Por João Malafaia : julho 3, 2020

Beatriz Ban

O atendimento à distância tenta substituir tratamentos essenciais para esse grupo que também vem sofrendo com o acompanhamento escolar remoto 

Luciana Igliori percebeu, logo no começo da pandemia, que a quarentena não seria nada fácil. Ela é mãe de Beatriz, uma jovem de 17 anos com paralisia cerebral severa e, juntas, elas viviam uma rotina acelerada. Beatriz precisa de cuidados 24 horas por dia e, antes da chegada do novo coronavírus, tinha consultas semanais de fonoaudiologia e fisioterapia motora e respiratória – além da escola especializada todos os dias. Assim era a rotina de Beatriz e de muitos outros jovens com deficiência no Brasil, que, frente à pandemia, tiveram de adaptar suas necessidades à nova realidade. 

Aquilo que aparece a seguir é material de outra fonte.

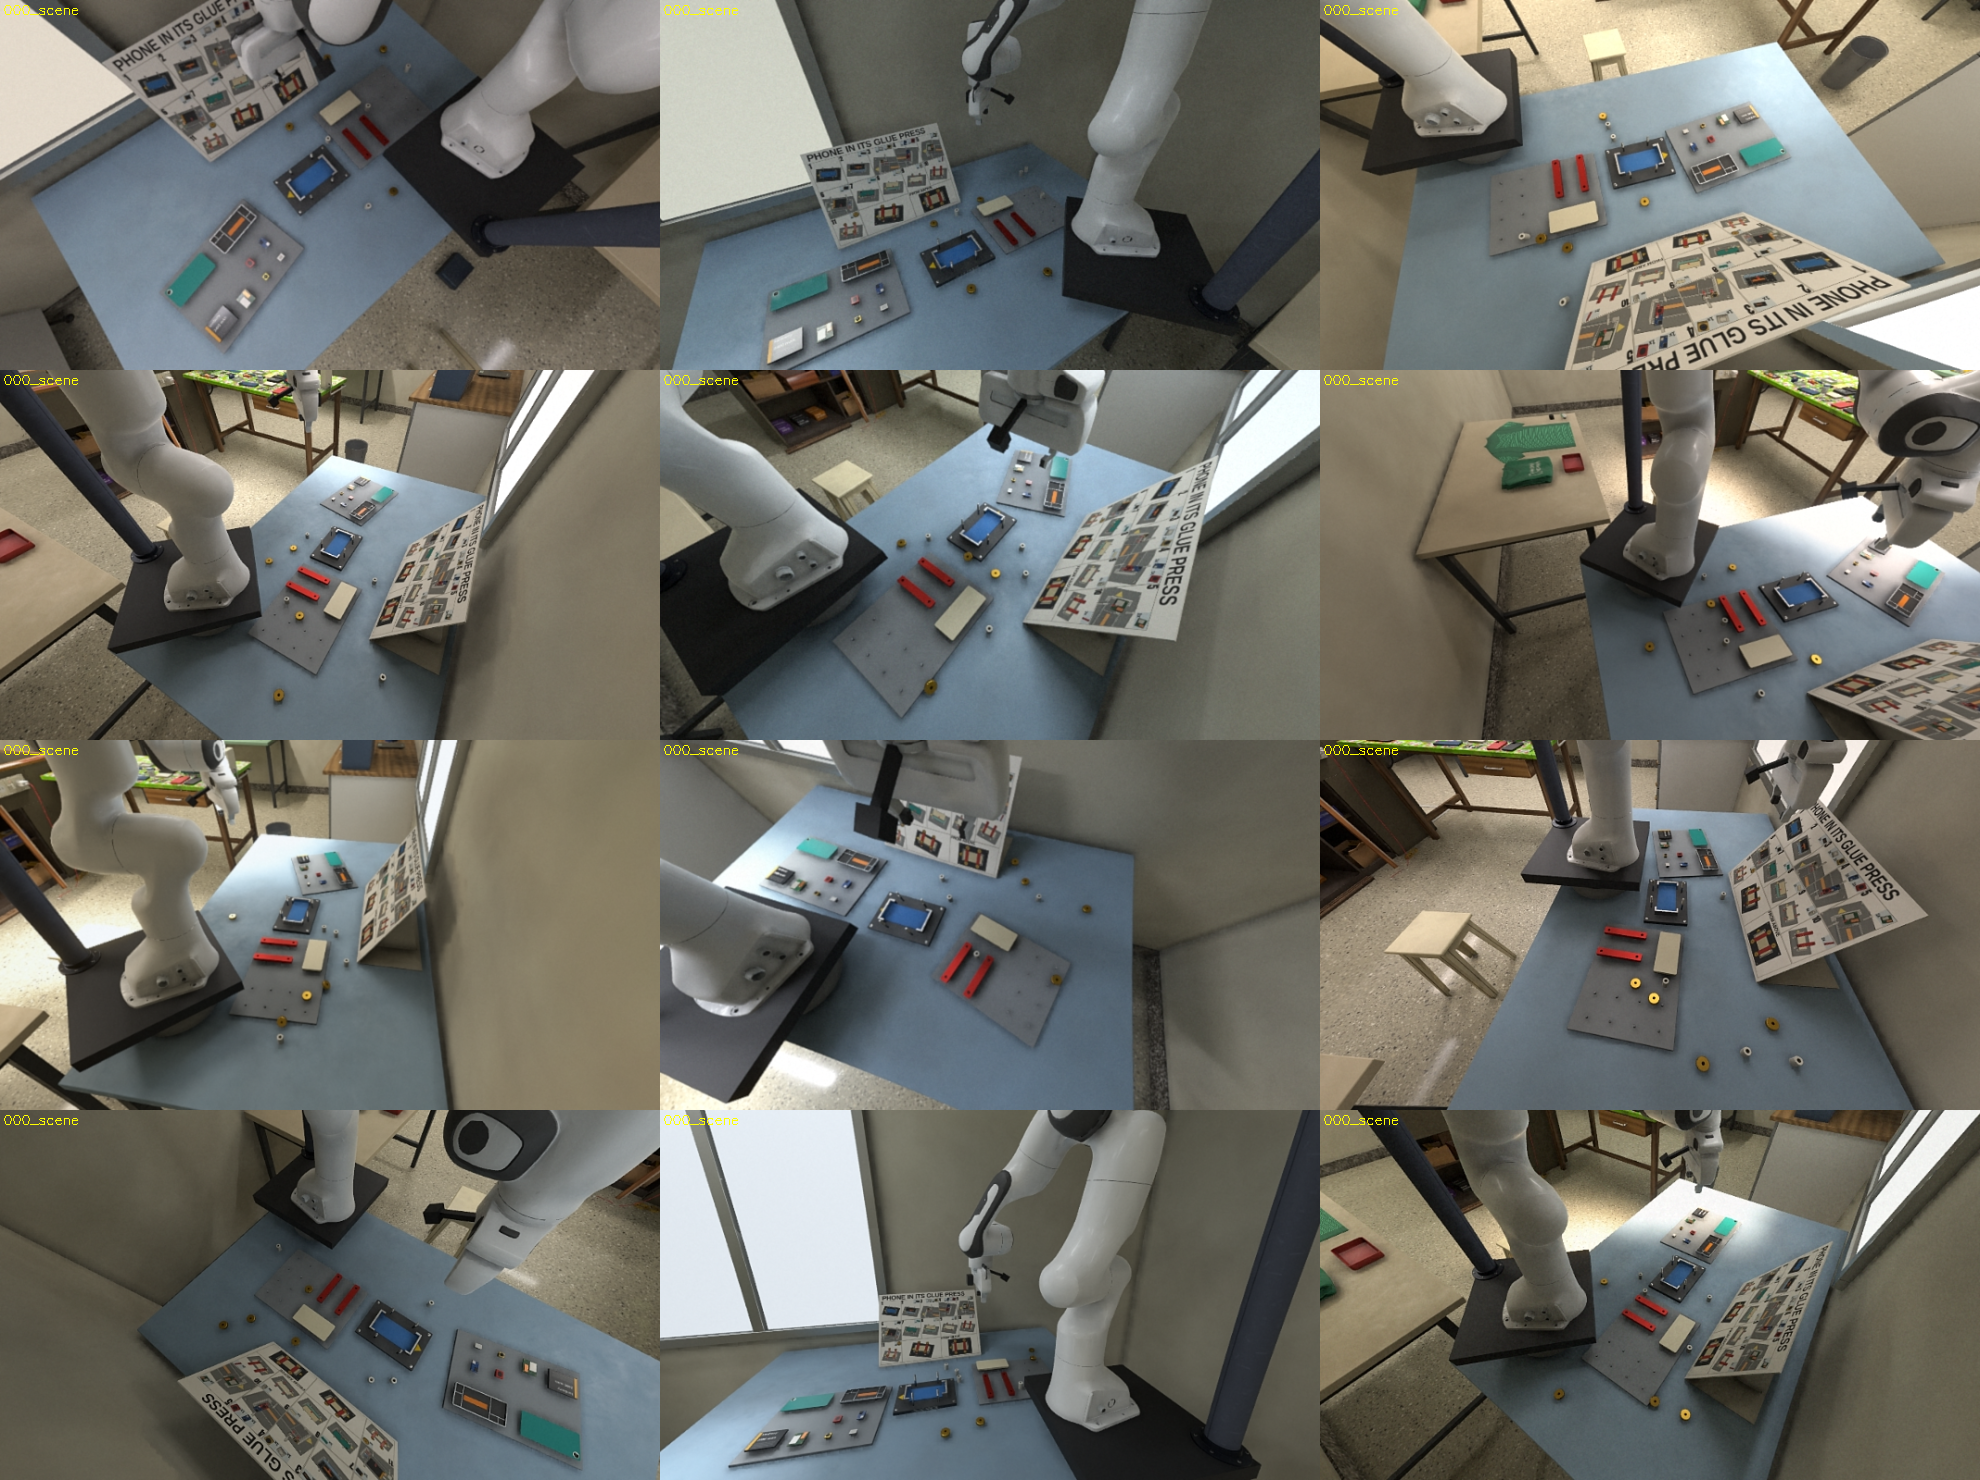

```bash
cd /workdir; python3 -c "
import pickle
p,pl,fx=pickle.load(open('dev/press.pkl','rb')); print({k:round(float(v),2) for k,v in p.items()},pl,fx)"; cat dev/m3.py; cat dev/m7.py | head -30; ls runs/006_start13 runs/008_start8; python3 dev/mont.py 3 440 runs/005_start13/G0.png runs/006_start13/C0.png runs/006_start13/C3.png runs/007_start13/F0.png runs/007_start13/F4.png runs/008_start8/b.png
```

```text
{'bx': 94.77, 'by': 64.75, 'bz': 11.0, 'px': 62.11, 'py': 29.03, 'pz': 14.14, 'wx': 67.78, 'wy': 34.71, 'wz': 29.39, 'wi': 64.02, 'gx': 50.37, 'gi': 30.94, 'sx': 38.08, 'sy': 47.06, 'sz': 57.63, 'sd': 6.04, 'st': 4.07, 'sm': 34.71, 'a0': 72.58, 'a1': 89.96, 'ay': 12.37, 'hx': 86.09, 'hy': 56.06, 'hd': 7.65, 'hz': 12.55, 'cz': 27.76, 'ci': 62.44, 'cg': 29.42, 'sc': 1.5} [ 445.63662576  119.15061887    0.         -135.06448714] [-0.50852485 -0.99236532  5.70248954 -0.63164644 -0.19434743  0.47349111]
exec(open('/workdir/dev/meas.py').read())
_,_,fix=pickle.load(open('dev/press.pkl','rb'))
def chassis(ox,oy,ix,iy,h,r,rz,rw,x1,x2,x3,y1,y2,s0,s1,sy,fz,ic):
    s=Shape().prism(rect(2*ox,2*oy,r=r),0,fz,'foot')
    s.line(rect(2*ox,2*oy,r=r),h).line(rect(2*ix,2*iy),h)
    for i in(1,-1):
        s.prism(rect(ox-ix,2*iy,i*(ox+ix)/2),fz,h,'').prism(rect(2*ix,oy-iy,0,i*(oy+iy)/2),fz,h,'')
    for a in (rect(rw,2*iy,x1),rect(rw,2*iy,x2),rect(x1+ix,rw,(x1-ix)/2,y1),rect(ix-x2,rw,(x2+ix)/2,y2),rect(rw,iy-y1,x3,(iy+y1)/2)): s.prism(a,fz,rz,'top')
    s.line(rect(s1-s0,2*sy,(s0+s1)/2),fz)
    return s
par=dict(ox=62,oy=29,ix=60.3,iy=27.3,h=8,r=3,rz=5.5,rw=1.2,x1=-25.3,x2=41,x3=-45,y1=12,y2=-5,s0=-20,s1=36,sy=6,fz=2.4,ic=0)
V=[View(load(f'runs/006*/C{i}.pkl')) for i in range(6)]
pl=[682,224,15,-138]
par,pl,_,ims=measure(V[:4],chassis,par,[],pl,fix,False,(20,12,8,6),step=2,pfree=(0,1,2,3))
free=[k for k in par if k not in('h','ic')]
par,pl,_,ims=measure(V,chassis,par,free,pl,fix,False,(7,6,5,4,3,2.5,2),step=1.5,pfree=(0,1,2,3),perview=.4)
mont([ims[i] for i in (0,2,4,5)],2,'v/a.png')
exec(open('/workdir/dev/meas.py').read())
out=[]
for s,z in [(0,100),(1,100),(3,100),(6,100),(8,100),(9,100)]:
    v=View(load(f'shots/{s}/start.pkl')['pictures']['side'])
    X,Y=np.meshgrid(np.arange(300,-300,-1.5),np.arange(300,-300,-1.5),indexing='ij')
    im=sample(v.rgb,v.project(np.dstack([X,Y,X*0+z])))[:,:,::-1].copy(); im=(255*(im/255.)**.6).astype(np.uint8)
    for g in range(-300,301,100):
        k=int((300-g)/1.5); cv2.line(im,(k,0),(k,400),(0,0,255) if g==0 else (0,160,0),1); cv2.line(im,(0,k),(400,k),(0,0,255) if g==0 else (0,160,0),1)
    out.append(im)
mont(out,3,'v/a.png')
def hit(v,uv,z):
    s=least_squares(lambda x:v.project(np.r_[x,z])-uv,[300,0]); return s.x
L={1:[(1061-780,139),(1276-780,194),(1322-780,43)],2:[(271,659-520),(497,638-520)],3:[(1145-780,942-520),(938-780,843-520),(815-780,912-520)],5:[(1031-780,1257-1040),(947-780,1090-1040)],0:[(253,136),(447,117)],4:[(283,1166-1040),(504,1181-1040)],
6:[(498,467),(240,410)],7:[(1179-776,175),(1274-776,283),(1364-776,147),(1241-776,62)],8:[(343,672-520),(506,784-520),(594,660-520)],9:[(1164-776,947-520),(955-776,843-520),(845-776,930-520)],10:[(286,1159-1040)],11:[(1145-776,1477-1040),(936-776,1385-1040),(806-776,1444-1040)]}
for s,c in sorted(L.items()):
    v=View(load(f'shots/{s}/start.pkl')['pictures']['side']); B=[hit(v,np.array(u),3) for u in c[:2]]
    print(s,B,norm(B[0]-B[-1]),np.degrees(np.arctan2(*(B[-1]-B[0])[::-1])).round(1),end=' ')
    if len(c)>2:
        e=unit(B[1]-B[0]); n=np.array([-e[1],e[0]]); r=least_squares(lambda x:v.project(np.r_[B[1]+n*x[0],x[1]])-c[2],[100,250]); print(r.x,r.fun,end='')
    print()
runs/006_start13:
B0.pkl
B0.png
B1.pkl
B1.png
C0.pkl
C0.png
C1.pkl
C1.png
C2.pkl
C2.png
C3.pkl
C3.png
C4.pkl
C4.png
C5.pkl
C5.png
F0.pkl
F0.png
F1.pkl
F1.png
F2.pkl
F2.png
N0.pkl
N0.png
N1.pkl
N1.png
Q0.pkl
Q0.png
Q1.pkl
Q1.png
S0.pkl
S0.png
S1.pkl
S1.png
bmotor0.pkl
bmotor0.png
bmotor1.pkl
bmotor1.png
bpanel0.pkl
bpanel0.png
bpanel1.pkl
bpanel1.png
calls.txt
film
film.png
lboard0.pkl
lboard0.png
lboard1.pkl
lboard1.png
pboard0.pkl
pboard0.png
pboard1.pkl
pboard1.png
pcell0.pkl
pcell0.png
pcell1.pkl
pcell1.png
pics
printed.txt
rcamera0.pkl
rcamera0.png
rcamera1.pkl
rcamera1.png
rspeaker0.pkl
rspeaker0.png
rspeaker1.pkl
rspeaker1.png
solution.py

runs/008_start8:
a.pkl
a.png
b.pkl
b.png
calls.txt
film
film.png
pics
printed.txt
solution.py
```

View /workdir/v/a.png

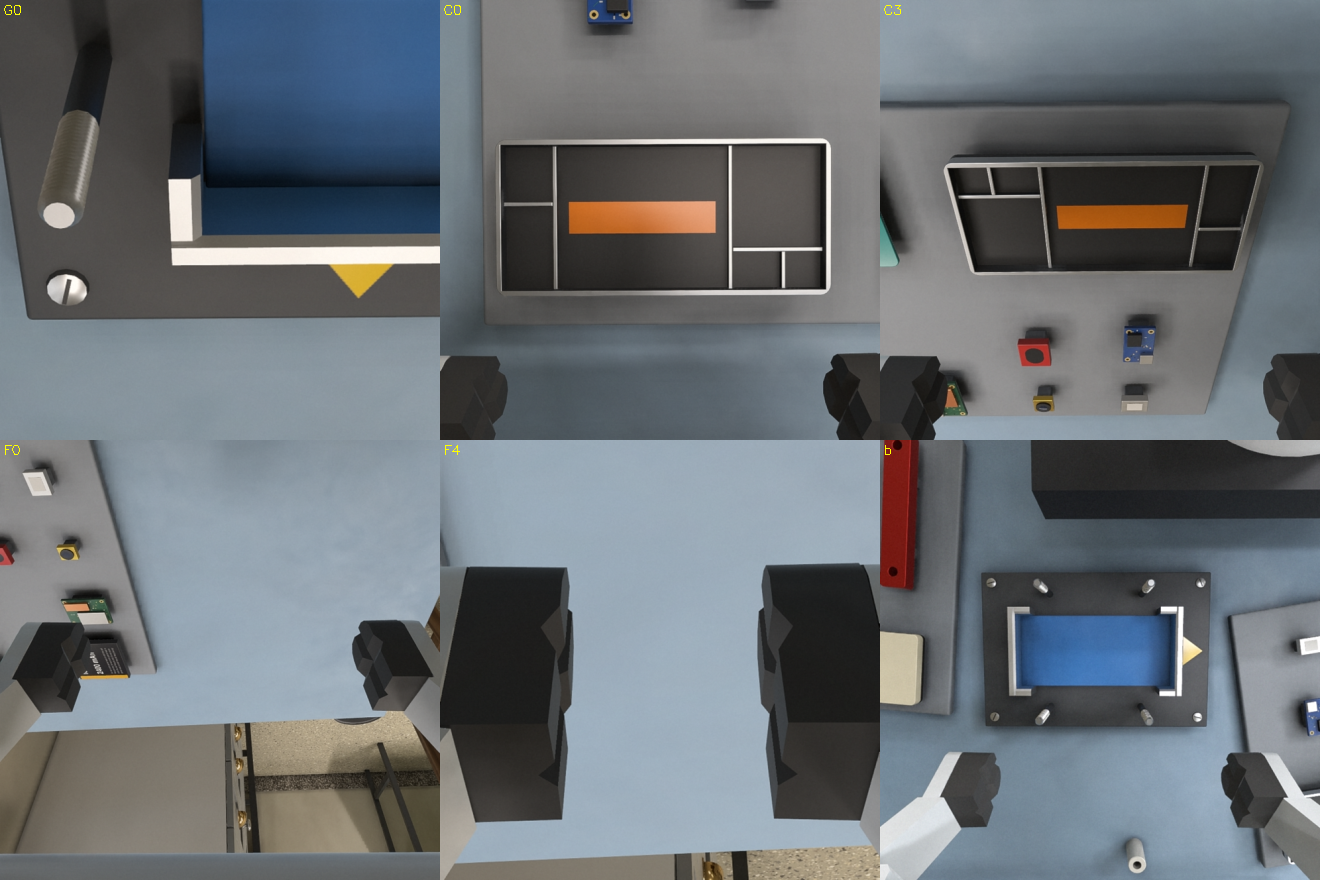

“Logo que começou a pandemia, eu parei de levá-la para as consultas e para a escola”, explica Luciana. Devido à paralisia cerebral, Beatriz também tem problemas respiratórios, o que aumentou a preocupação dos pais. Por ser fonoaudióloga, a mãe consegue fazer alguns exercícios em casa, mas a fisioterapia respiratória e a motora estão sendo um problema. “A respiratória a gente tem feito de maneira bem esporádica, porque temos de ir até o consultório”, explica ela. “Já a motora é guiada online, uma vez por semana, e, nos outros dias, eu tento fazer sozinha”. Em casa, os exercícios são mais leves e limitados, principalmente pela falta de equipamentos e instrução. Isso é preocupante, já que a fisioterapia motora é vital para evitar a atrofiação dos músculos e melhorar a circulação sanguínea pelos membros. 

Pessoas com deficiências intelectuais e dificuldades cognitivas também podem se prejudicar com o acompanhamento escolar remoto, uma vez que estar presente é essencial para elas. “Quando se trabalha com crianças e jovens autistas, você precisa entrar no mundo deles”, explica Amanda Zamborlini, irmã de Lucca, um adolescente de 15 anos com autismo. “Se ele deita no chão, você deita junto para conversar, para ele entender que vocês estão no mesmo plano. Remotamente, é difícil fazer isso.” Amanda é designer e precisa explicar matérias como química e física para o irmão, que frequenta tanto o ensino regular quanto o especial. Para eles, o formato virtual tem se mostrado pouco eficiente.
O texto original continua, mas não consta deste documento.